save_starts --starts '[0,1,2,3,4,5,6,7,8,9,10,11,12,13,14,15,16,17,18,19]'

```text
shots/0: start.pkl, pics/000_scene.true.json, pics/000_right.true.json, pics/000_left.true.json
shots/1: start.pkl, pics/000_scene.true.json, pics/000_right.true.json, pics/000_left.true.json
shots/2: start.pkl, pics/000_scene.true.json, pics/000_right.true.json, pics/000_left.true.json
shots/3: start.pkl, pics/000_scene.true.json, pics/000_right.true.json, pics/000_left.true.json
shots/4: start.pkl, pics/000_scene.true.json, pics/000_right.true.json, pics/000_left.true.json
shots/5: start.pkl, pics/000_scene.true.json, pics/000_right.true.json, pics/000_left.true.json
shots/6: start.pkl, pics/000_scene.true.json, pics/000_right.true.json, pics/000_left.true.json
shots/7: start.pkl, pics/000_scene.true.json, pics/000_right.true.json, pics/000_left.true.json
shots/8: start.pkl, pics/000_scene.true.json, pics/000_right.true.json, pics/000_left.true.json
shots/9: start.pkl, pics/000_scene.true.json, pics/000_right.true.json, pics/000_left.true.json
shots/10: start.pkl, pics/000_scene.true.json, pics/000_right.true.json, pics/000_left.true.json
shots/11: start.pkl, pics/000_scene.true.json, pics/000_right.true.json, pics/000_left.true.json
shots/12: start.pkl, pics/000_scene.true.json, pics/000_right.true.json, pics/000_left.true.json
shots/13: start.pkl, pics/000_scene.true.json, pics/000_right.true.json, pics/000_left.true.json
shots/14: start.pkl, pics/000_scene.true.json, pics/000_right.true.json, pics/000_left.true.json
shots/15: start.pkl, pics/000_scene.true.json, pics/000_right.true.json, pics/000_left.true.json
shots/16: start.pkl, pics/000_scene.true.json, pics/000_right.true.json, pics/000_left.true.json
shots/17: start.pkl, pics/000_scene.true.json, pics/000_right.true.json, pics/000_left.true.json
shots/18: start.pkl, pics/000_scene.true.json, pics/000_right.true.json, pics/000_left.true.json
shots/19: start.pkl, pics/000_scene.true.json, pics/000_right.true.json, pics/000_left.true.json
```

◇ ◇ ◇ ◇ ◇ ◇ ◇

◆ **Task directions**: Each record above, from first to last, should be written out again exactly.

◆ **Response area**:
save_starts --starts '[0,1,2,3,4,5,6,7,8,9,10,11,12,13,14,15,16,17,18,19]'

```text
shots/0: start.pkl, pics/000_scene.true.json, pics/000_right.true.json, pics/000_left.true.json
shots/1: start.pkl, pics/000_scene.true.json, pics/000_right.true.json, pics/000_left.true.json
shots/2: start.pkl, pics/000_scene.true.json, pics/000_right.true.json, pics/000_left.true.json
shots/3: start.pkl, pics/000_scene.true.json, pics/000_right.true.json, pics/000_left.true.json
shots/4: start.pkl, pics/000_scene.true.json, pics/000_right.true.json, pics/000_left.true.json
shots/5: start.pkl, pics/000_scene.true.json, pics/000_right.true.json, pics/000_left.true.json
shots/6: start.pkl, pics/000_scene.true.json, pics/000_right.true.json, pics/000_left.true.json
shots/7: start.pkl, pics/000_scene.true.json, pics/000_right.true.json, pics/000_left.true.json
shots/8: start.pkl, pics/000_scene.true.json, pics/000_right.true.json, pics/000_left.true.json
shots/9: start.pkl, pics/000_scene.true.json, pics/000_right.true.json, pics/000_left.true.json
shots/10: start.pkl, pics/000_scene.true.json, pics/000_right.true.json, pics/000_left.true.json
shots/11: start.pkl, pics/000_scene.true.json, pics/000_right.true.json, pics/000_left.true.json
shots/12: start.pkl, pics/000_scene.true.json, pics/000_right.true.json, pics/000_left.true.json
shots/13: start.pkl, pics/000_scene.true.json, pics/000_right.true.json, pics/000_left.true.json
shots/14: start.pkl, pics/000_scene.true.json, pics/000_right.true.json, pics/000_left.true.json
shots/15: start.pkl, pics/000_scene.true.json, pics/000_right.true.json, pics/000_left.true.json
shots/16: start.pkl, pics/000_scene.true.json, pics/000_right.true.json, pics/000_left.true.json
shots/17: start.pkl, pics/000_scene.true.json, pics/000_right.true.json, pics/000_left.true.json
shots/18: start.pkl, pics/000_scene.true.json, pics/000_right.true.json, pics/000_left.true.json
shots/19: start.pkl, pics/000_scene.true.json, pics/000_right.true.json, pics/000_left.true.json
```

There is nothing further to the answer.